25. I did not physically touch
DECEDENT, and
26. I did not have the desire or intent
to cause harm to DECEDENT in any manner whatsoever.
(Wehbe Decl., ¶¶ 18-26, emphasis added.) Wehbe’s evidence
and UMFs do not adequately challenge the pled conspiracy so that the burden would
be shifted to Plaintiffs. Specifically, Wehbe does not address the theory that
Wehbe conspired with Merriman and others to drug Decedent with GHB. Wehbe
focuses on the fact that he did not personally provide drugs or touch Decedent
(i.e., place GHB into any drink), assist Decedent or Defendants in “procuring,
obtaining, using, or ingesting” GHB, or intend to “cause harm” to Decedent. The
only portion of this declaration that attempts to address the conspiracy
allegations is paragraph 24. Strictly construed, Wehbe only declares that he
did not “assist” anyone (including Merriman) in “procuring, obtaining, using or
ingesting GHB.” This does not deny that he had a common plan or scheme with the
other defendants that Merriman would drug Decedent with GHB.

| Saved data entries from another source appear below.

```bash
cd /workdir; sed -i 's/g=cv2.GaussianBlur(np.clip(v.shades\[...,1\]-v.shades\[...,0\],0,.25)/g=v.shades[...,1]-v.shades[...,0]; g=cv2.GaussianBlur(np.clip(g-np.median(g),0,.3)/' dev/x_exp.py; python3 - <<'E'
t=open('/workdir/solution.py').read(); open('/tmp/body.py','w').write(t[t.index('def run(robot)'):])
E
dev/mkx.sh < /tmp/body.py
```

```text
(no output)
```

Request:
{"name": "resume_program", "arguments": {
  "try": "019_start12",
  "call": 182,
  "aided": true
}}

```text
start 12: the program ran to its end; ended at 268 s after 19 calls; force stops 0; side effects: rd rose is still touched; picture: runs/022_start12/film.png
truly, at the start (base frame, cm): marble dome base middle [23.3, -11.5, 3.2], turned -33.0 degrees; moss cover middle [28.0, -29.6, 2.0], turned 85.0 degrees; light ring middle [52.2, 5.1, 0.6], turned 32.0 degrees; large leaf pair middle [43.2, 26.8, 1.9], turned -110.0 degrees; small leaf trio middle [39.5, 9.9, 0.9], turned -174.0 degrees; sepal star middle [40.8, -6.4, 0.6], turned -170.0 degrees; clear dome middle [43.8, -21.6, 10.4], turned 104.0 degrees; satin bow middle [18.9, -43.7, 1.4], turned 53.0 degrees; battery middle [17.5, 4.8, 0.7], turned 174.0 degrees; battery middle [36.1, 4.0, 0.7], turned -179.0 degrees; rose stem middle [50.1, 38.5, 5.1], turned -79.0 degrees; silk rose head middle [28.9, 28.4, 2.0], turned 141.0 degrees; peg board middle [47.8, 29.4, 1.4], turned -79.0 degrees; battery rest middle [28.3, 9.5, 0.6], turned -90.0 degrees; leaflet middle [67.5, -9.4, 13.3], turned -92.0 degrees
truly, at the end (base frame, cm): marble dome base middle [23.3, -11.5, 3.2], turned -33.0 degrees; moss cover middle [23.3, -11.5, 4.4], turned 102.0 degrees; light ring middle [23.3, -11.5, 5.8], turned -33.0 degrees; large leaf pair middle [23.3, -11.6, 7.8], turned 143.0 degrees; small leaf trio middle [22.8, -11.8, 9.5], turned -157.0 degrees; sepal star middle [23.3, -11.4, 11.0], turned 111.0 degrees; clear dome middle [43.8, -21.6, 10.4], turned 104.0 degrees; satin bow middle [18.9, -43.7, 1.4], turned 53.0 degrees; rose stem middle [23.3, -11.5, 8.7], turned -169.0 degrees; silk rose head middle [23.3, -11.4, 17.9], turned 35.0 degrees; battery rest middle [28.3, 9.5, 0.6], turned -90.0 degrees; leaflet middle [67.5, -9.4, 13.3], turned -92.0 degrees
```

In addition, Wehbe also does not
address the agency allegation. (SAC ¶ 10.)
In sum, Wehbe has not identified substantial
evidence defeating the conspiracy allegation. It is Defendant’s burden first to
produce evidence that there is a lacking element in a cause of action before
the burden shifts to Plaintiffs. (McGonnell v. Kaiser Gypsum Co., Inc.
(2002) 98 Cal.App.4th 1098, 1104.) Wehbe focuses on aspects of his own intent
and conduct.
However, Wehbe avoids outright denying his part in the
alleged conspiracy. Since Defendant failed to produce substantial evidence on
the issue, the burden does not shift to Plaintiff and thus this cause of action
remains.
As this cause of action remains,
the Court cannot grant summary judgment.
Accordingly, Defendant’s motion is DENIED.